The Russian police said those checks didn’t establish any grounds to launch a criminal investigation into what had happened to the opposition figure. Navalny argued in the post that the checks were only used to conceal the clothes from the public, suggesting they could’ve had traces of Novichok on it.
“I demand that my things are carefully packed in plastic bags and returned to me,” he wrote.
However, some social media users have cast doubt on Navalny’s claim that his clothes were still in Russia. They pointed to photos of the activist taken in Tomsk ahead of his flight, and those taken at the German Charite clinic, show him apparently wearing the same shoes. Others also recalled a tweet from Navalny’s spokeswoman Kira Yarmysh, posted after the alleged poisoning, that said the politician’s wife Yulia prevented Navalny’s belongings from getting seized and was holding on to them.
It remains unclear which particular clothes are missing from Navalny’s wardrobe.

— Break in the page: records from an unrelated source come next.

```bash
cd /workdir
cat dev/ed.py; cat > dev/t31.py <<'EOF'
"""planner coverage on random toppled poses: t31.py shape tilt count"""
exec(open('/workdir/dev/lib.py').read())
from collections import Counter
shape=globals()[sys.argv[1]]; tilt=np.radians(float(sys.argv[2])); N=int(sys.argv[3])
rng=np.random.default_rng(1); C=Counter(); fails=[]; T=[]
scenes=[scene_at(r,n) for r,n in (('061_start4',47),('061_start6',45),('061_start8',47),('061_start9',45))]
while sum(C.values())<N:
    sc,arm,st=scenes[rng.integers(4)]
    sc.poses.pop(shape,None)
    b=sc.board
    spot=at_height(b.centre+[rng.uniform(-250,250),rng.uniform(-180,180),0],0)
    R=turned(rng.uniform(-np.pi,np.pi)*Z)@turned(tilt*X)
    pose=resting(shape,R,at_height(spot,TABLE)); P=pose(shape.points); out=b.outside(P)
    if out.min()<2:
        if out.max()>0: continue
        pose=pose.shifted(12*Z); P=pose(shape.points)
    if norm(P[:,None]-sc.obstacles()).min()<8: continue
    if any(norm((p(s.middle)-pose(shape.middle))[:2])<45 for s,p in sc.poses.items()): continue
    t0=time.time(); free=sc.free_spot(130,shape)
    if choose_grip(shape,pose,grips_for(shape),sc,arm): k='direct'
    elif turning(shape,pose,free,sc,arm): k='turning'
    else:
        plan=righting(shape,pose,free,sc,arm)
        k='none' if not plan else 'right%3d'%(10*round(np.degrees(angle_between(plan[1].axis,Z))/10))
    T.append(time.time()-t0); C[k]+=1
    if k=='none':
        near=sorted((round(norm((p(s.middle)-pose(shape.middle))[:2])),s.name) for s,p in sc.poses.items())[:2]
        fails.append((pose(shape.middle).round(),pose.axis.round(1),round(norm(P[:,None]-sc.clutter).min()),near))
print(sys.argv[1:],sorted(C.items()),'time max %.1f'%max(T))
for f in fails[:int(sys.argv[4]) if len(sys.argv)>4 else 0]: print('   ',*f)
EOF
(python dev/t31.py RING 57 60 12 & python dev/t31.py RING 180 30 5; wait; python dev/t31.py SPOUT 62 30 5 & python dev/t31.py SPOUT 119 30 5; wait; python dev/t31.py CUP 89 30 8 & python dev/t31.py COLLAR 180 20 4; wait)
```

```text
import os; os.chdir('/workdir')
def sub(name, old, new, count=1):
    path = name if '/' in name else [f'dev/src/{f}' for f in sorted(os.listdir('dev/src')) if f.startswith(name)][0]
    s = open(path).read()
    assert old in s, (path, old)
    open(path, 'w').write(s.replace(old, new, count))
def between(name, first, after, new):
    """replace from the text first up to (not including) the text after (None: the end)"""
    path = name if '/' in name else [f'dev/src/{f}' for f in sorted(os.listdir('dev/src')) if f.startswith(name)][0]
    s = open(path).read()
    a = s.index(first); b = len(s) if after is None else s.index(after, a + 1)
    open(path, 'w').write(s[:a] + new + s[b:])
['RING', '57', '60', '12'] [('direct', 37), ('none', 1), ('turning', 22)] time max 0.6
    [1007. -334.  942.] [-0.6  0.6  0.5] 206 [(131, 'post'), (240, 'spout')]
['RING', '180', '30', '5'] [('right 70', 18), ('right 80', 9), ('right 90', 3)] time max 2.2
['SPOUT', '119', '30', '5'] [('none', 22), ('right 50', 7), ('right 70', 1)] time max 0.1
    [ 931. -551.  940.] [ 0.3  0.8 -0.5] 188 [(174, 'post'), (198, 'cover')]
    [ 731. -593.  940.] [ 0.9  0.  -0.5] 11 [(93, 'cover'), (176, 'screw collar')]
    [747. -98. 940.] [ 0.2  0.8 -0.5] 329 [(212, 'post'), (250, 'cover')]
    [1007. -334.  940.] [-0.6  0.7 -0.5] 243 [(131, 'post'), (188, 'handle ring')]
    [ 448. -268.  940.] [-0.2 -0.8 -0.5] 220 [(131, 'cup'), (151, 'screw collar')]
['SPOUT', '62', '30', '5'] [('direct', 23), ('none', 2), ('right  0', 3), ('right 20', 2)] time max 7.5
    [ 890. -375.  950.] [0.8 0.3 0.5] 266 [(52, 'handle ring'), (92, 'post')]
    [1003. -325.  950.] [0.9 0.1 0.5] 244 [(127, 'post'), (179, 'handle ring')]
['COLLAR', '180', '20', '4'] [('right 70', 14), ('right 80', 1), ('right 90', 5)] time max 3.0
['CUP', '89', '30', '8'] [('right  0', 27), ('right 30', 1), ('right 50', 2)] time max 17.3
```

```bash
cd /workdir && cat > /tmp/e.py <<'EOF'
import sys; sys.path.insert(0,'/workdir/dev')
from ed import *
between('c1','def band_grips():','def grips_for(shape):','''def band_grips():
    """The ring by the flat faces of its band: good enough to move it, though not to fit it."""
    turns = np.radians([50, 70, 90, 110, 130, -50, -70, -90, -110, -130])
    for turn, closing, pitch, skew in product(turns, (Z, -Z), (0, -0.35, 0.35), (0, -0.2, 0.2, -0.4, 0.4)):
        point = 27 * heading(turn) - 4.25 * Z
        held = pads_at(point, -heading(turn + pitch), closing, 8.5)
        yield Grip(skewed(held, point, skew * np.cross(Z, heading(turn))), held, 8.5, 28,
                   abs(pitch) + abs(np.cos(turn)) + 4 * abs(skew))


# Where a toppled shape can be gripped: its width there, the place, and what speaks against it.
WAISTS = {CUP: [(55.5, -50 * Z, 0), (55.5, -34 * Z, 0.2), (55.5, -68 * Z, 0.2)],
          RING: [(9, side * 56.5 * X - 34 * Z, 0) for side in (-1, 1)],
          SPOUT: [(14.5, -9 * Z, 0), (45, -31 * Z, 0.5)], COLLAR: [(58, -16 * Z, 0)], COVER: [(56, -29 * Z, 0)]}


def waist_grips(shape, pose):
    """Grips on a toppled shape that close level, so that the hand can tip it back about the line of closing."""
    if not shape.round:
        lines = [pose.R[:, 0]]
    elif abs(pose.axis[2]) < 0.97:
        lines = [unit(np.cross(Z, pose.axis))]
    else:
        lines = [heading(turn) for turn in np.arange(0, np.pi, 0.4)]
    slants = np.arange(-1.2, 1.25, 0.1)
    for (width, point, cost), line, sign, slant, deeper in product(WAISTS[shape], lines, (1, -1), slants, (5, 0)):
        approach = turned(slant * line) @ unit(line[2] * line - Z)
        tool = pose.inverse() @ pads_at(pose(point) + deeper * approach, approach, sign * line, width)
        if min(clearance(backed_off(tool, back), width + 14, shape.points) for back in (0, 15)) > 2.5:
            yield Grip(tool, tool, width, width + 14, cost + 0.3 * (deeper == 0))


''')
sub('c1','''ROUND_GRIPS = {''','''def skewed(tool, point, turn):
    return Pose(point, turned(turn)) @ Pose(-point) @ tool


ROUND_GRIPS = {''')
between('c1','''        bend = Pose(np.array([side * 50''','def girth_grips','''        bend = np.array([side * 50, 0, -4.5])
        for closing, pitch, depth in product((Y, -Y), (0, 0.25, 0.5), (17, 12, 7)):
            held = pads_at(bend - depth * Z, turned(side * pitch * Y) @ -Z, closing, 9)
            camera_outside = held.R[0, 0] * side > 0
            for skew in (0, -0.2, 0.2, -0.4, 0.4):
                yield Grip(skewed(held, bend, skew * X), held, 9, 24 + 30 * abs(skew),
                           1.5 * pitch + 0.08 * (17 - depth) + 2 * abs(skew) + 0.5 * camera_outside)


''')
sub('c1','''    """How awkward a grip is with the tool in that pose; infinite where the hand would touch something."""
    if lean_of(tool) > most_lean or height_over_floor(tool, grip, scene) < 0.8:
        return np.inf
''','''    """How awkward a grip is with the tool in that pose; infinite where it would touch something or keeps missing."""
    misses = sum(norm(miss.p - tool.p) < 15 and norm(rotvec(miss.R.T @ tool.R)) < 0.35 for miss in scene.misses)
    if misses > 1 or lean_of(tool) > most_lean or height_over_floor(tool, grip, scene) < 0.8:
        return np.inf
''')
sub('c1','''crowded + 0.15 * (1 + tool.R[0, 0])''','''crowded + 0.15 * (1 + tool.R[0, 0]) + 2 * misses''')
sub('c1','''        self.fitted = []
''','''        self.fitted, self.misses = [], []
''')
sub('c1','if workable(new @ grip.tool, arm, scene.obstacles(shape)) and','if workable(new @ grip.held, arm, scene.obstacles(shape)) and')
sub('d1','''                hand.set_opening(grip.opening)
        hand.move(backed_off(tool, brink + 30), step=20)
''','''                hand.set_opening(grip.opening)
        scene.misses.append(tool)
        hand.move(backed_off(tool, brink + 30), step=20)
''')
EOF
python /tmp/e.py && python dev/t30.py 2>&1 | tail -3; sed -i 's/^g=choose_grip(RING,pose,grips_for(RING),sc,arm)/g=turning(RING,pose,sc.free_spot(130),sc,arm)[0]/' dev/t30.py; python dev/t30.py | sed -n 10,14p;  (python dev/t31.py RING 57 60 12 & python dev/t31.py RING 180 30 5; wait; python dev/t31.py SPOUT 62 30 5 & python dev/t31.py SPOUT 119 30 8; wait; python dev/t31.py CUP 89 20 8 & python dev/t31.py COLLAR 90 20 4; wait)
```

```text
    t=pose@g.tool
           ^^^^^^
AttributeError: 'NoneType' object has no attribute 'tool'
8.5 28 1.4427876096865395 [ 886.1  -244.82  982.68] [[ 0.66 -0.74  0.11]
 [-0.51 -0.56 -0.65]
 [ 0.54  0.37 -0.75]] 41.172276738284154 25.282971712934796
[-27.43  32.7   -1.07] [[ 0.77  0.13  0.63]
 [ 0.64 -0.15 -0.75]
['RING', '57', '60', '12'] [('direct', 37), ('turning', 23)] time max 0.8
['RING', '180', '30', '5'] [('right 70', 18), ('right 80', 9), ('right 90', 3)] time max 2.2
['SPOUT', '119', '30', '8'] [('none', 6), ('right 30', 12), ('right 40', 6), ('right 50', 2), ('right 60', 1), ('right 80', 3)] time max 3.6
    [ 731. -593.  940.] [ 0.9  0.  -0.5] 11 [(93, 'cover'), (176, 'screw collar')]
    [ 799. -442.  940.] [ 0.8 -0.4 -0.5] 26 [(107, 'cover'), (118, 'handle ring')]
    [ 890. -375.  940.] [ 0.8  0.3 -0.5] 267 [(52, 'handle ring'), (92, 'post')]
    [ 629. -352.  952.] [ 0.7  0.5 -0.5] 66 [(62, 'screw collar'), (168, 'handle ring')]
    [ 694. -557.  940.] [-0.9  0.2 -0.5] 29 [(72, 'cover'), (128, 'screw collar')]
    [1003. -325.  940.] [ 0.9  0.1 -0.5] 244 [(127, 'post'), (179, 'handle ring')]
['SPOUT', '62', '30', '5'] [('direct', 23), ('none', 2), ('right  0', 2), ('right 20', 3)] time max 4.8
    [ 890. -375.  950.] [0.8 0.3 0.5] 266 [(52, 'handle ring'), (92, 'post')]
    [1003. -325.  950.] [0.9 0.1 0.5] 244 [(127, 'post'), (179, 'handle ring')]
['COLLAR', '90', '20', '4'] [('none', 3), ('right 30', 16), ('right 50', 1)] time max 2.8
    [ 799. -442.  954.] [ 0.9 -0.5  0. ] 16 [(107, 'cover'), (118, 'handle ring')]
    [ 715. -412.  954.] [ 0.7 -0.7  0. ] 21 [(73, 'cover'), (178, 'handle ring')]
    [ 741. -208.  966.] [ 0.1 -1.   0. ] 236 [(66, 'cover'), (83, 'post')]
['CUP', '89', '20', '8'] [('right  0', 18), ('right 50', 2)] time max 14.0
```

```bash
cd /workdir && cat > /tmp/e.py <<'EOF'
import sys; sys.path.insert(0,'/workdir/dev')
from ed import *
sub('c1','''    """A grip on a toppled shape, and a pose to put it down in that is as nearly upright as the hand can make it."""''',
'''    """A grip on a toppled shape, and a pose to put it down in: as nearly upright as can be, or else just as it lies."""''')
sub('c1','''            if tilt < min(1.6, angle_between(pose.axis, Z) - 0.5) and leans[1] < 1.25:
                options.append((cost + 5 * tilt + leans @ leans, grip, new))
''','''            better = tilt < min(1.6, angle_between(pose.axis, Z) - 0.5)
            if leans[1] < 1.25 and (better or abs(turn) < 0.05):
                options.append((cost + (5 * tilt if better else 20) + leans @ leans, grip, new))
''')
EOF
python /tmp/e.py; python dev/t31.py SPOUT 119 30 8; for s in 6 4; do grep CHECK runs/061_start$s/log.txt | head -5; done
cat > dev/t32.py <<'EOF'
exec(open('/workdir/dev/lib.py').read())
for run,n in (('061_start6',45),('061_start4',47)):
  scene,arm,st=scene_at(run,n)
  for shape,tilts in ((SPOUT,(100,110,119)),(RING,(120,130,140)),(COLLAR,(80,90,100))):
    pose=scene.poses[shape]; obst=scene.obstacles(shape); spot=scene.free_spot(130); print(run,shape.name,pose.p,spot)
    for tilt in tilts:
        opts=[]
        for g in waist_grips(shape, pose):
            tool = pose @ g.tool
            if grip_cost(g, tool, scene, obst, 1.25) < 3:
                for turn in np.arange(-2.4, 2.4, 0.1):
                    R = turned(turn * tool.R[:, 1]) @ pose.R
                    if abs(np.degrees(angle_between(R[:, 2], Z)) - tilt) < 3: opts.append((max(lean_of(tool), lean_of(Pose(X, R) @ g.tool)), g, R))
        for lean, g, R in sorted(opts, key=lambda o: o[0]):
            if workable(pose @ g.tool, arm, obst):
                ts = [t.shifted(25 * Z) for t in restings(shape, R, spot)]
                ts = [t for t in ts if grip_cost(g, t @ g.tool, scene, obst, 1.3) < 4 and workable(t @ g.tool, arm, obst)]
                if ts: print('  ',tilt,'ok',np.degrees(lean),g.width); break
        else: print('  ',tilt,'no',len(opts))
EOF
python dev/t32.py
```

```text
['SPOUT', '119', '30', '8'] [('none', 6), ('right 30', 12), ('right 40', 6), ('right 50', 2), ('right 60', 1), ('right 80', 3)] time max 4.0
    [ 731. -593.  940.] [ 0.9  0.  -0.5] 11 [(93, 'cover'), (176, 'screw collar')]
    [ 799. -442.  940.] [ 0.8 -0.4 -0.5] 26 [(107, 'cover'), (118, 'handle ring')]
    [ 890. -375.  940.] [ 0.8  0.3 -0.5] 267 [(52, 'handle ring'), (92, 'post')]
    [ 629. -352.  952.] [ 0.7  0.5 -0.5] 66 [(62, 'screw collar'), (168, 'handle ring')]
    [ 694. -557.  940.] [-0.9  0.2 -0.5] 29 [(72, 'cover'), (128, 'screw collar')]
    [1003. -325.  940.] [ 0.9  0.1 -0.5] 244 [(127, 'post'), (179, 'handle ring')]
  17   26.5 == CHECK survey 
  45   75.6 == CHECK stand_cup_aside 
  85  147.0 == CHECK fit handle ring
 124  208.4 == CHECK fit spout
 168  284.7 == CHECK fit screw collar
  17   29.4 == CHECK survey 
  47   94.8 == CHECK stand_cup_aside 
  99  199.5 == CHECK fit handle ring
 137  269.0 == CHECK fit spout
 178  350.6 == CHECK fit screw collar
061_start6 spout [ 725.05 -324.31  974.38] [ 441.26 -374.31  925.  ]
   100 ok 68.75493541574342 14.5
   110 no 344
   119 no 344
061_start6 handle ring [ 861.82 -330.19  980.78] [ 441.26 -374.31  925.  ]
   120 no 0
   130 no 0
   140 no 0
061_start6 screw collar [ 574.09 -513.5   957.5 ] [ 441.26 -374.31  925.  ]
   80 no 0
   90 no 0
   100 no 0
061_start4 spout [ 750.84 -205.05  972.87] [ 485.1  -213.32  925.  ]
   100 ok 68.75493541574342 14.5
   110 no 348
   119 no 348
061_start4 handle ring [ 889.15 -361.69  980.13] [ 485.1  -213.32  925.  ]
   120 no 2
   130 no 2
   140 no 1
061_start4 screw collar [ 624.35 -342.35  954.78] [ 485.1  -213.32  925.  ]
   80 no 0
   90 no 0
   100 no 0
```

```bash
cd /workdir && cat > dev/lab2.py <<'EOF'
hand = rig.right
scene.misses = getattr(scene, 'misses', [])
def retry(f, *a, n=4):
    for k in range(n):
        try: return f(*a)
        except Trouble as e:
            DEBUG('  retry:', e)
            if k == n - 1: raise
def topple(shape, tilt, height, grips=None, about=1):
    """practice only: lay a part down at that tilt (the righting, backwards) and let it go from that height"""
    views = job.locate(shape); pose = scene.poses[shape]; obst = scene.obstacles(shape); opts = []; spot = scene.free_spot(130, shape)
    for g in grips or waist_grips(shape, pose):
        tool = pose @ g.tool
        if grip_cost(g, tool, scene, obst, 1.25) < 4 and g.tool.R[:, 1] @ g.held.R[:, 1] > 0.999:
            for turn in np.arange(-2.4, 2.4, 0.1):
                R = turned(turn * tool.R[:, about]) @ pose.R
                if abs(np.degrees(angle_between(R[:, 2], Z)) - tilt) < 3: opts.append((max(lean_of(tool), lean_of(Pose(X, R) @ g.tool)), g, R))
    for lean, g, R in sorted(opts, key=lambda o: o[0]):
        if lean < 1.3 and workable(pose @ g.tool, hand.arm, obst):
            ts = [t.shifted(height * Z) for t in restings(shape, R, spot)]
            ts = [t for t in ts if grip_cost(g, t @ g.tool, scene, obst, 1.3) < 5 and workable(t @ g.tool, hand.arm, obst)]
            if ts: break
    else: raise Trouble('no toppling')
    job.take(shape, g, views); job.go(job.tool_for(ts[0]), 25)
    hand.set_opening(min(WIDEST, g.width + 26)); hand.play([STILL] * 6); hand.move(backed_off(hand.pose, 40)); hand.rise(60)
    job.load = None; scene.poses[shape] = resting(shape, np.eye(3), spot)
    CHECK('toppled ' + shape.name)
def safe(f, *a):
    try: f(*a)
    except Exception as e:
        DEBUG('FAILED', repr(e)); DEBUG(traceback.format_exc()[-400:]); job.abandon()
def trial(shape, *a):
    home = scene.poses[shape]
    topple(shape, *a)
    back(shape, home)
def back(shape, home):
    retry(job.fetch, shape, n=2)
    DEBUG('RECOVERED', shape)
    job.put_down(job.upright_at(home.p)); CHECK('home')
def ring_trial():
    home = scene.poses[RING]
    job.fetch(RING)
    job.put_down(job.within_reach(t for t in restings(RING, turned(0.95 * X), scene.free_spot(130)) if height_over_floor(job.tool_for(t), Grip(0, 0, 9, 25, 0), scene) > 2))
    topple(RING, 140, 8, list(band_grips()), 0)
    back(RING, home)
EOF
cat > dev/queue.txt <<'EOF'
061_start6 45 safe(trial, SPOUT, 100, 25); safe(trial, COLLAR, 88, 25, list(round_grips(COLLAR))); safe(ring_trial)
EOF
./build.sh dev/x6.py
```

Some 200 people have been questioned in connection with Navalny’s alleged poisoning, Siberian police said on Monday. Notably, Yarmysh and other members of the oppositioner’s Anti-Corruption Foundation (FBK) have said they are refusing to be further interrogated, citing the maximum period of 30 days during which a pretrial investigation can be legally carried out. FBK want a criminal case into an attempt on Navalny’s life to be opened, but it has so far failed to materialize.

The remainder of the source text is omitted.